Rome playing politics

Thanks to Linda Ward Selbie for the link.

Reposted from:
http://commentisfree.guardian.co.uk/ac_grayling/2007/11/rome_playing_politics.html

ACThe Vatican is doing its utmost to frustrate him, but the Spanish PM's reforms are marching on, and they're going to be taught in schools.

Those who are indifferent to, or sceptical about, the degree to which the churches still work to exercise political influence need only look at the unsubtle battle that the Catholic church is at this moment waging against the Spanish government.

Spain's prime minister Jose Luis Zapatero has instituted a bold reforming agenda in his country, diluting church-state ties, ending direct government subsidy to the church, introducing same-sex marriage, easing divorce laws, and encouraging greater participation and opportunities for women in Spain's society and economy. He has also openly condemned the fascist Franco regime and honoured those who resisted it, something that beforehand was regarded in his country as too contentious and divisive to attempt.

None of this pleases the Catholic church either in Spain itself or in the Vatican, showing by this (if iterated showing were needed) the reactionary, rightwing, backward colouration of church politics. In a deliberate and crude gesture of opposition to Zapatero, the Vatican has conducted its largest ever mass beatification, honouring 498 pro-Franco "victims of religious persecution" during the Spanish Civil War. Those victims were fascists and their church supporters, and included 7000 members of the Catholic clergy killed between 1931 and 1939 in an uprising against the staggering oppression by church and state that had kept the population poor, benighted, ignorant, trapped, exploited and suffering. Look at most Catholic countries until the 1960s and beyond, in South America or Ireland or Spain: the picture of the social, political and economic effects of Catholicism is in its essentials the same. Women enslaved to child-bearing, over-large families perpetuating ignorance and poverty, backward social policies and the iron grip of a clergy acting like the Stasi in controlling the minutiae of private lives through the confessional and the influence of fear - fear of hell, among other things. The small and in the end ineffectual "liberation theology" rebellion among some South American clergy was quashed by the church hierarchy, not interested in salvation for anyone in this life except for the church itself as an institution whose principal aim, like the politburo of the Chinese Communist party, is to stay in control at any cost.

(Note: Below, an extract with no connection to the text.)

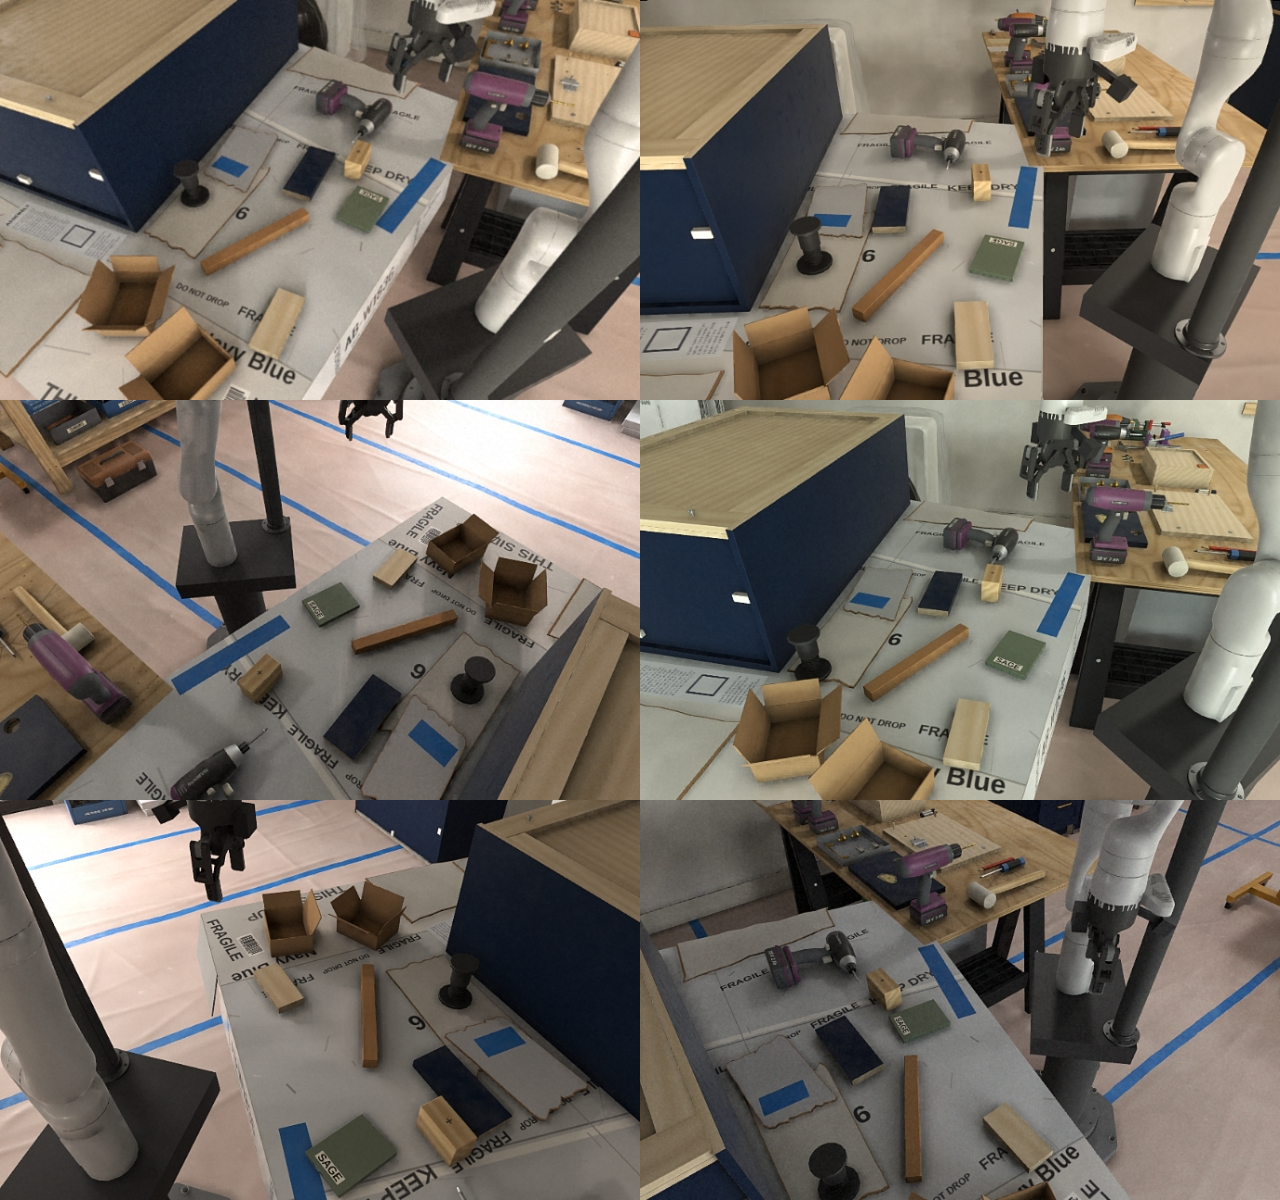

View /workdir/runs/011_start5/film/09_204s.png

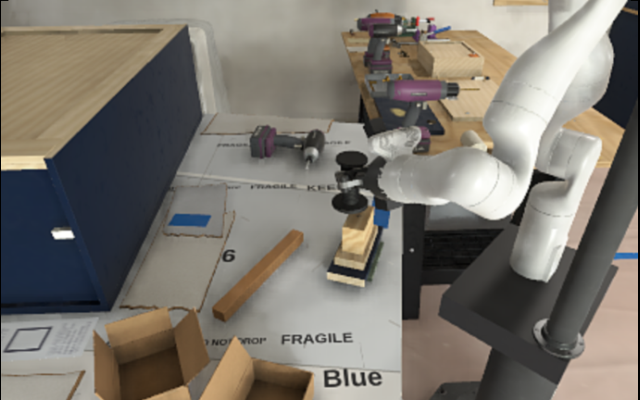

The savagery of 1930s anticlericalism in Spain, with its deplorable murders and violence, is a mark of how bitterly the oppression was felt. Anticlericalism had been running strongly in Catholic Europe ever since the Inquisition and Counter-Reformation, when priests did the murdering, and Spain was not the only example of an anger-prompted murderous response to priestly oppression. Some might think that murder by priests is worse than murder of priests because priests are most particularly not supposed to murder, and if murdered (in the right circumstances, that is; not in bed with their mistresses or - more usually of late - choirboys) can claim martyrdom. But obviously murder by anyone of anyone is flatly wrong, and the Spanish revolution of the 1930s would have been better effected, per impossibile, without the mayhem. Anger towards the church explains but does not excuse the violence unleashed on it; from this perspective of history, the reason why the church provoked such violence is the significant point.

Typically, learning nothing from this history, the Catholic church is trying its same tricks again, though beatifying Franco fascists as a way of rousing opposition to Zapatero's liberal policies is an uncharacteristically crude way of doing it.

The immediate reason for the Church's action is that in Spain's schools this autumn new civics courses are beginning, explaining and discussing the Spanish constitution and the rights of the citizen. Because of what the constitution accords to gay people and women, the church is bitterly opposed to it, and to children knowing about it. The Catholic nun who is the church's liaison to the education ministry in Madrid told the press that the new civics course is "a frontal assault on the Catholic religion" and "part of a clear persecution...of the Catholic faith". One's response to her first complaint is "good," and to the second, "so: a bit of your own medicine; and salutary medicine at that - for everyone else".

The Catholic right in Spain, with Vatican assistance, is determined to recapture influence for the church and thereby to reverse the social gains that Spain has made under Zapatero's premiership. Their hopes are high; by law Catholicism is still taught in Spain's schools (though this has to be a target for Zapatero reforms too) and the church remains a large presence in the country and its life. So the battle lines are drawn, and one of the last major conflicts of the Counter-Reformation appears ready to be played out there, as if in a corrida between the future and the past, freedom and oppression, sanity and superstition - or, to put the matter more graphically perhaps, between matador Zapatero and a load of bull.